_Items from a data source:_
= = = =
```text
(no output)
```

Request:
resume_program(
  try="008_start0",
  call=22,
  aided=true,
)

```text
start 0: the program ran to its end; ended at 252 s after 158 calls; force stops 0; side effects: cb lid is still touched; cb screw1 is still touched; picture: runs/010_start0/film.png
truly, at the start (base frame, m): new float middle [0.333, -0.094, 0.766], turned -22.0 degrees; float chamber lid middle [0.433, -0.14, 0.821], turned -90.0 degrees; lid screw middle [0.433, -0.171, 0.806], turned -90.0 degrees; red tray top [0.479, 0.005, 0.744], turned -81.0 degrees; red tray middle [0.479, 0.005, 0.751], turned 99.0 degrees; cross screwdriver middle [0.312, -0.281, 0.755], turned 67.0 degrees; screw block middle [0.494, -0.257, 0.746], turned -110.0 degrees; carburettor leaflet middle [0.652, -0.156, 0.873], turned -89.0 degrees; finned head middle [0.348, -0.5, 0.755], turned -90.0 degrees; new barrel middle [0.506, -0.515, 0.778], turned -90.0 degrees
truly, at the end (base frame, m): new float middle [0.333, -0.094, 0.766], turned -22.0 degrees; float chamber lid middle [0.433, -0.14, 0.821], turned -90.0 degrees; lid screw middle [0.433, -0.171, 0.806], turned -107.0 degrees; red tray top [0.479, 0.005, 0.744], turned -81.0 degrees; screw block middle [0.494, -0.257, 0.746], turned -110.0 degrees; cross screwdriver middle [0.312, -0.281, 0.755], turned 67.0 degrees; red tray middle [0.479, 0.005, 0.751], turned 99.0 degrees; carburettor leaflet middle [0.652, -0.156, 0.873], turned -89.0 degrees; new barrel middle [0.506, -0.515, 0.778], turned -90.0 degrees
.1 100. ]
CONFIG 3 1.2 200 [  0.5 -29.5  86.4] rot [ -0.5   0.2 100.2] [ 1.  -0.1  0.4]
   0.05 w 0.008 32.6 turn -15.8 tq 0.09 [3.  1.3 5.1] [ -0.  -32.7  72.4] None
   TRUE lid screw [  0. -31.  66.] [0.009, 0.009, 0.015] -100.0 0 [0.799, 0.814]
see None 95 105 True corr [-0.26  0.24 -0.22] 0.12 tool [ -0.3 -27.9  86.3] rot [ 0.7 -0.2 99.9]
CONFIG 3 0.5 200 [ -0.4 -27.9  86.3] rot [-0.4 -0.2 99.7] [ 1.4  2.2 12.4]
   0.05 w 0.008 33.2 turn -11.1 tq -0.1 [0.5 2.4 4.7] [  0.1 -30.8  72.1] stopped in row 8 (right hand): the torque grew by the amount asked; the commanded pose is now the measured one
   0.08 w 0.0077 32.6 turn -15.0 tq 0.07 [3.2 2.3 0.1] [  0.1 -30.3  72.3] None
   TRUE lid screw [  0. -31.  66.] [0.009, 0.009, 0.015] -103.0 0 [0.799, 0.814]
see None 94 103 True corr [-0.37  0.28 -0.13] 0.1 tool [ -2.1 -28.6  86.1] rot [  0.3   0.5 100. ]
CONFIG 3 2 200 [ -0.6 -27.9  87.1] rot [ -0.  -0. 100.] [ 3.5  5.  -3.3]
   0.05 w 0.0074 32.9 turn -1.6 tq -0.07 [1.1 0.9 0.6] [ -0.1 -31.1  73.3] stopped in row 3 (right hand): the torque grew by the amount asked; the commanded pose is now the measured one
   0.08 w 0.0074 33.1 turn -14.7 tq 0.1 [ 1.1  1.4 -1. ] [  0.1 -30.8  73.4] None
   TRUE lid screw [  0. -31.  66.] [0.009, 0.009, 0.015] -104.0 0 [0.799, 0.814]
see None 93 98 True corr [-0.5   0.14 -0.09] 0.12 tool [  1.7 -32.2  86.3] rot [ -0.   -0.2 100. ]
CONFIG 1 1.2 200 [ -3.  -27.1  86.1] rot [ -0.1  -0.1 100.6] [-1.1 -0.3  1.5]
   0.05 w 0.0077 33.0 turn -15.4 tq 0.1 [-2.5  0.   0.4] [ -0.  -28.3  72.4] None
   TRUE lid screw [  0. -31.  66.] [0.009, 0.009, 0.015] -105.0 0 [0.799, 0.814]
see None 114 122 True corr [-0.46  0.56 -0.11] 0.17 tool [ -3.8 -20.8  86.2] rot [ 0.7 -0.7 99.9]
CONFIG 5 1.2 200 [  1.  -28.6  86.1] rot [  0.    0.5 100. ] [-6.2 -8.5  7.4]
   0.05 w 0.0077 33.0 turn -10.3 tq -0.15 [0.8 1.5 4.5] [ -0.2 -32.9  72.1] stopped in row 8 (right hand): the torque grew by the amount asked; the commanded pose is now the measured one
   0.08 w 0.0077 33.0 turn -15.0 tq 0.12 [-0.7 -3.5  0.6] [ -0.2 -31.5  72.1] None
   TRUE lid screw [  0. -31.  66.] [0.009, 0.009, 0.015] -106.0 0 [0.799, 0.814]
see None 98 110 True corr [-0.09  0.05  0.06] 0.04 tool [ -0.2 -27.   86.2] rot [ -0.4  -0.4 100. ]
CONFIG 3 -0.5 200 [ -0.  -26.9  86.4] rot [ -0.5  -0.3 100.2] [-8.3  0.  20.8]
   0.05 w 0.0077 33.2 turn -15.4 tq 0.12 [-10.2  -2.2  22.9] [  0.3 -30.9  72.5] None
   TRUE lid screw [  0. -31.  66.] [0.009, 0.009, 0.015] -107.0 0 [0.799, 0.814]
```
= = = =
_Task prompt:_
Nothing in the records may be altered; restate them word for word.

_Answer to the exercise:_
```text
(no output)
```

Request:
resume_program(
  try="008_start0",
  call=22,
  aided=true,
)

```text
start 0: the program ran to its end; ended at 252 s after 158 calls; force stops 0; side effects: cb lid is still touched; cb screw1 is still touched; picture: runs/010_start0/film.png
truly, at the start (base frame, m): new float middle [0.333, -0.094, 0.766], turned -22.0 degrees; float chamber lid middle [0.433, -0.14, 0.821], turned -90.0 degrees; lid screw middle [0.433, -0.171, 0.806], turned -90.0 degrees; red tray top [0.479, 0.005, 0.744], turned -81.0 degrees; red tray middle [0.479, 0.005, 0.751], turned 99.0 degrees; cross screwdriver middle [0.312, -0.281, 0.755], turned 67.0 degrees; screw block middle [0.494, -0.257, 0.746], turned -110.0 degrees; carburettor leaflet middle [0.652, -0.156, 0.873], turned -89.0 degrees; finned head middle [0.348, -0.5, 0.755], turned -90.0 degrees; new barrel middle [0.506, -0.515, 0.778], turned -90.0 degrees
truly, at the end (base frame, m): new float middle [0.333, -0.094, 0.766], turned -22.0 degrees; float chamber lid middle [0.433, -0.14, 0.821], turned -90.0 degrees; lid screw middle [0.433, -0.171, 0.806], turned -107.0 degrees; red tray top [0.479, 0.005, 0.744], turned -81.0 degrees; screw block middle [0.494, -0.257, 0.746], turned -110.0 degrees; cross screwdriver middle [0.312, -0.281, 0.755], turned 67.0 degrees; red tray middle [0.479, 0.005, 0.751], turned 99.0 degrees; carburettor leaflet middle [0.652, -0.156, 0.873], turned -89.0 degrees; new barrel middle [0.506, -0.515, 0.778], turned -90.0 degrees
.1 100. ]
CONFIG 3 1.2 200 [  0.5 -29.5  86.4] rot [ -0.5   0.2 100.2] [ 1.  -0.1  0.4]
   0.05 w 0.008 32.6 turn -15.8 tq 0.09 [3.  1.3 5.1] [ -0.  -32.7  72.4] None
   TRUE lid screw [  0. -31.  66.] [0.009, 0.009, 0.015] -100.0 0 [0.799, 0.814]
see None 95 105 True corr [-0.26  0.24 -0.22] 0.12 tool [ -0.3 -27.9  86.3] rot [ 0.7 -0.2 99.9]
CONFIG 3 0.5 200 [ -0.4 -27.9  86.3] rot [-0.4 -0.2 99.7] [ 1.4  2.2 12.4]
   0.05 w 0.008 33.2 turn -11.1 tq -0.1 [0.5 2.4 4.7] [  0.1 -30.8  72.1] stopped in row 8 (right hand): the torque grew by the amount asked; the commanded pose is now the measured one
   0.08 w 0.0077 32.6 turn -15.0 tq 0.07 [3.2 2.3 0.1] [  0.1 -30.3  72.3] None
   TRUE lid screw [  0. -31.  66.] [0.009, 0.009, 0.015] -103.0 0 [0.799, 0.814]
see None 94 103 True corr [-0.37  0.28 -0.13] 0.1 tool [ -2.1 -28.6  86.1] rot [  0.3   0.5 100. ]
CONFIG 3 2 200 [ -0.6 -27.9  87.1] rot [ -0.  -0. 100.] [ 3.5  5.  -3.3]
   0.05 w 0.0074 32.9 turn -1.6 tq -0.07 [1.1 0.9 0.6] [ -0.1 -31.1  73.3] stopped in row 3 (right hand): the torque grew by the amount asked; the commanded pose is now the measured one
   0.08 w 0.0074 33.1 turn -14.7 tq 0.1 [ 1.1  1.4 -1. ] [  0.1 -30.8  73.4] None
   TRUE lid screw [  0. -31.  66.] [0.009, 0.009, 0.015] -104.0 0 [0.799, 0.814]
see None 93 98 True corr [-0.5   0.14 -0.09] 0.12 tool [  1.7 -32.2  86.3] rot [ -0.   -0.2 100. ]
CONFIG 1 1.2 200 [ -3.  -27.1  86.1] rot [ -0.1  -0.1 100.6] [-1.1 -0.3  1.5]
   0.05 w 0.0077 33.0 turn -15.4 tq 0.1 [-2.5  0.   0.4] [ -0.  -28.3  72.4] None
   TRUE lid screw [  0. -31.  66.] [0.009, 0.009, 0.015] -105.0 0 [0.799, 0.814]
see None 114 122 True corr [-0.46  0.56 -0.11] 0.17 tool [ -3.8 -20.8  86.2] rot [ 0.7 -0.7 99.9]
CONFIG 5 1.2 200 [  1.  -28.6  86.1] rot [  0.    0.5 100. ] [-6.2 -8.5  7.4]
   0.05 w 0.0077 33.0 turn -10.3 tq -0.15 [0.8 1.5 4.5] [ -0.2 -32.9  72.1] stopped in row 8 (right hand): the torque grew by the amount asked; the commanded pose is now the measured one
   0.08 w 0.0077 33.0 turn -15.0 tq 0.12 [-0.7 -3.5  0.6] [ -0.2 -31.5  72.1] None
   TRUE lid screw [  0. -31.  66.] [0.009, 0.009, 0.015] -106.0 0 [0.799, 0.814]
see None 98 110 True corr [-0.09  0.05  0.06] 0.04 tool [ -0.2 -27.   86.2] rot [ -0.4  -0.4 100. ]
CONFIG 3 -0.5 200 [ -0.  -26.9  86.4] rot [ -0.5  -0.3 100.2] [-8.3  0.  20.8]
   0.05 w 0.0077 33.2 turn -15.4 tq 0.12 [-10.2  -2.2  22.9] [  0.3 -30.9  72.5] None
   TRUE lid screw [  0. -31.  66.] [0.009, 0.009, 0.015] -107.0 0 [0.799, 0.814]
```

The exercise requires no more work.